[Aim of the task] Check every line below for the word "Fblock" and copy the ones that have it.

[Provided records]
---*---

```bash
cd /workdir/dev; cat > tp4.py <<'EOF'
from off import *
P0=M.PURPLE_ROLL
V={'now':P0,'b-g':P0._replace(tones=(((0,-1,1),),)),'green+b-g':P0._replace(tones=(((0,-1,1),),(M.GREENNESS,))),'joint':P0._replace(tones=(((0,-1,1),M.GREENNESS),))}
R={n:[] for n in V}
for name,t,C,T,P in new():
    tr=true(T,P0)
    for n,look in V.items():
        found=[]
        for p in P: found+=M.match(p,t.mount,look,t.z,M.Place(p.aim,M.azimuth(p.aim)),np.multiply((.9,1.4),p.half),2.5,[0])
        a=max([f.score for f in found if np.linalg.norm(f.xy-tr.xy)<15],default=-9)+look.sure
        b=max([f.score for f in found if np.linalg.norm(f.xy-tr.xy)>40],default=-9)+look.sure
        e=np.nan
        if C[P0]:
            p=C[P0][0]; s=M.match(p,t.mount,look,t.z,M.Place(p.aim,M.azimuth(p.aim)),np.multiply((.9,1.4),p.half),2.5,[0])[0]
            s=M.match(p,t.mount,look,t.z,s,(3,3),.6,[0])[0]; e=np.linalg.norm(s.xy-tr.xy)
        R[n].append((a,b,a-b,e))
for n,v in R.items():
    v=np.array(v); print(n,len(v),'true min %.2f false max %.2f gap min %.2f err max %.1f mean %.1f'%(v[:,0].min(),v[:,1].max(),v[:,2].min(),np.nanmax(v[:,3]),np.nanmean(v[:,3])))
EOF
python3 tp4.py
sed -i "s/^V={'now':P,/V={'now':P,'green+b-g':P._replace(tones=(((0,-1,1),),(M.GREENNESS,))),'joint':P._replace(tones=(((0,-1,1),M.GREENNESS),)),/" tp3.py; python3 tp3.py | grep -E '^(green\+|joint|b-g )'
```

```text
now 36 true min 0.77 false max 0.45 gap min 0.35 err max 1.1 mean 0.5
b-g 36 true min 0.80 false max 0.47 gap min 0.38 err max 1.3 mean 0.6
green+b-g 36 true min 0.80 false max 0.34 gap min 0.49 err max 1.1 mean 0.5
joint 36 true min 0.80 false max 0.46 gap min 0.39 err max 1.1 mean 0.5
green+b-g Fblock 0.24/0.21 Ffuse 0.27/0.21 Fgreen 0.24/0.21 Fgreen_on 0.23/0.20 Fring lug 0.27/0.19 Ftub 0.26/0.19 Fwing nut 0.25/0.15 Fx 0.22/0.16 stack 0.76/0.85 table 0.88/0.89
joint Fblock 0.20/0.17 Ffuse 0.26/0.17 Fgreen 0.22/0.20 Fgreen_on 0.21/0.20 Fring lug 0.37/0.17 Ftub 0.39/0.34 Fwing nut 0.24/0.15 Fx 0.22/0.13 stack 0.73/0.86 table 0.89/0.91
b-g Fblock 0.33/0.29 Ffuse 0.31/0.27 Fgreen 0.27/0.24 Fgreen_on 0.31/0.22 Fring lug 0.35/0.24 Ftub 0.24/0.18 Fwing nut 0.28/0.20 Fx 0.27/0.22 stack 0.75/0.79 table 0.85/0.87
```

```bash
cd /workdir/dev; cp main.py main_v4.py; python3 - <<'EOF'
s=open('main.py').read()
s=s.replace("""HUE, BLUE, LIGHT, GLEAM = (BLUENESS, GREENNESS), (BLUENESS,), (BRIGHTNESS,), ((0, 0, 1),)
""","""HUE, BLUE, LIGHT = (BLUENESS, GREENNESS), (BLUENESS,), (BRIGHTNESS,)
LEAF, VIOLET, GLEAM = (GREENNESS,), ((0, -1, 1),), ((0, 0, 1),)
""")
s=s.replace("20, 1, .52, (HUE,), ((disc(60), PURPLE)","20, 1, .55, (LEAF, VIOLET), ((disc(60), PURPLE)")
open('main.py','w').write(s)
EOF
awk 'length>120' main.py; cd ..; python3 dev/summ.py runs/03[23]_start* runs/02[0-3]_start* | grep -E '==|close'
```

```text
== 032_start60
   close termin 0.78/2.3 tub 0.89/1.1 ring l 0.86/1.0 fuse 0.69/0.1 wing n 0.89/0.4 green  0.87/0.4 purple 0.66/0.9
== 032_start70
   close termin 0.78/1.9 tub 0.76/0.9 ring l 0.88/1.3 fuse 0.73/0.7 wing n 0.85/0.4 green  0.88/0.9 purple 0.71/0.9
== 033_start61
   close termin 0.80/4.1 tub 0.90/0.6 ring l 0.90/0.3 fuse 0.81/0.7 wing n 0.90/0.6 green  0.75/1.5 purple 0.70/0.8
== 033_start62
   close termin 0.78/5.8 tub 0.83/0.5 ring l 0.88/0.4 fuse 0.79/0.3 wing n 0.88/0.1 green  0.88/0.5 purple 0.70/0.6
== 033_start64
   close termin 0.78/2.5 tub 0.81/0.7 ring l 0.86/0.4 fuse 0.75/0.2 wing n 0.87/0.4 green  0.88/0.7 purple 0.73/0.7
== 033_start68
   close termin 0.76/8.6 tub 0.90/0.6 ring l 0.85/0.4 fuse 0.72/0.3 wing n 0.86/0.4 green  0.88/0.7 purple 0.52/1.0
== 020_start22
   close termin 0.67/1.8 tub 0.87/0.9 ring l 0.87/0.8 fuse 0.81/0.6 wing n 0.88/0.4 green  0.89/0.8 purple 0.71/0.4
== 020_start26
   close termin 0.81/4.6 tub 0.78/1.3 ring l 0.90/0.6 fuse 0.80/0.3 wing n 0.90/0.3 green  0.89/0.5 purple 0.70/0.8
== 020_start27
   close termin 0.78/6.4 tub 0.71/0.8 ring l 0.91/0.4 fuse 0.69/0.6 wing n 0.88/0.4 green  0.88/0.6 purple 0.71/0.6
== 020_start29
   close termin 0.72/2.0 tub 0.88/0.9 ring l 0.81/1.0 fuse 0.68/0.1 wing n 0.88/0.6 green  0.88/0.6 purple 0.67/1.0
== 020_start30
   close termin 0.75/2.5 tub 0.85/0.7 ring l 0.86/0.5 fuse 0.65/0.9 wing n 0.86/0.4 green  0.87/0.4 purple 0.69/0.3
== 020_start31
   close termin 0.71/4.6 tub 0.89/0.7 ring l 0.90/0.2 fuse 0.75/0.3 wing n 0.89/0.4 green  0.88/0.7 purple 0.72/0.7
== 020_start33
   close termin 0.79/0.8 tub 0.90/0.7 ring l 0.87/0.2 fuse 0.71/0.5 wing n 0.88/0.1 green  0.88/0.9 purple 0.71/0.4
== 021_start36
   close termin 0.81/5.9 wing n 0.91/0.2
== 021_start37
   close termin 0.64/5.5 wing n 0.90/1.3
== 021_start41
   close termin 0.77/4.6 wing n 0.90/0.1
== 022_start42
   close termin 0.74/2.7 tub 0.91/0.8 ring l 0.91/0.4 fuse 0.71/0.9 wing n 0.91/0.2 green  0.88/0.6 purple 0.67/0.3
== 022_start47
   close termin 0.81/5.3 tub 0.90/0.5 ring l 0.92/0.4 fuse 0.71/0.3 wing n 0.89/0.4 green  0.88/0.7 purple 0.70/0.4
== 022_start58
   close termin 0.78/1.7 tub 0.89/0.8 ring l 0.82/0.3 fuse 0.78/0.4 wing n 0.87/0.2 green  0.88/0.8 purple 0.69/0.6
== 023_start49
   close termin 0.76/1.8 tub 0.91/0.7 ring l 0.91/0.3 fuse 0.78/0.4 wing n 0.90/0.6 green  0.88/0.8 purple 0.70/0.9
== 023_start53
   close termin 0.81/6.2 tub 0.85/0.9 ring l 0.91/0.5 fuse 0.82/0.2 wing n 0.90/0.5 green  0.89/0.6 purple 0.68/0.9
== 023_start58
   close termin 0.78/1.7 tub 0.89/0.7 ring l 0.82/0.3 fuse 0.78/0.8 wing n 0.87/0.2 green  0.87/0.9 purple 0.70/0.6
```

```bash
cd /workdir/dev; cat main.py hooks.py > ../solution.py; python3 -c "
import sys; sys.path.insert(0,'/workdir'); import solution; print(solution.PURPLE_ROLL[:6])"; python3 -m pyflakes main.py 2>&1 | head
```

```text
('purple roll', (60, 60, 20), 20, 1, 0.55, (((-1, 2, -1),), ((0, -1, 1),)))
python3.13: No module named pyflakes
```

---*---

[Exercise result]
green+b-g Fblock 0.24/0.21 Ffuse 0.27/0.21 Fgreen 0.24/0.21 Fgreen_on 0.23/0.20 Fring lug 0.27/0.19 Ftub 0.26/0.19 Fwing nut 0.25/0.15 Fx 0.22/0.16 stack 0.76/0.85 table 0.88/0.89
joint Fblock 0.20/0.17 Ffuse 0.26/0.17 Fgreen 0.22/0.20 Fgreen_on 0.21/0.20 Fring lug 0.37/0.17 Ftub 0.39/0.34 Fwing nut 0.24/0.15 Fx 0.22/0.13 stack 0.73/0.86 table 0.89/0.91
b-g Fblock 0.33/0.29 Ffuse 0.31/0.27 Fgreen 0.27/0.24 Fgreen_on 0.31/0.22 Fring lug 0.35/0.24 Ftub 0.24/0.18 Fwing nut 0.28/0.20 Fx 0.27/0.22 stack 0.75/0.79 table 0.85/0.87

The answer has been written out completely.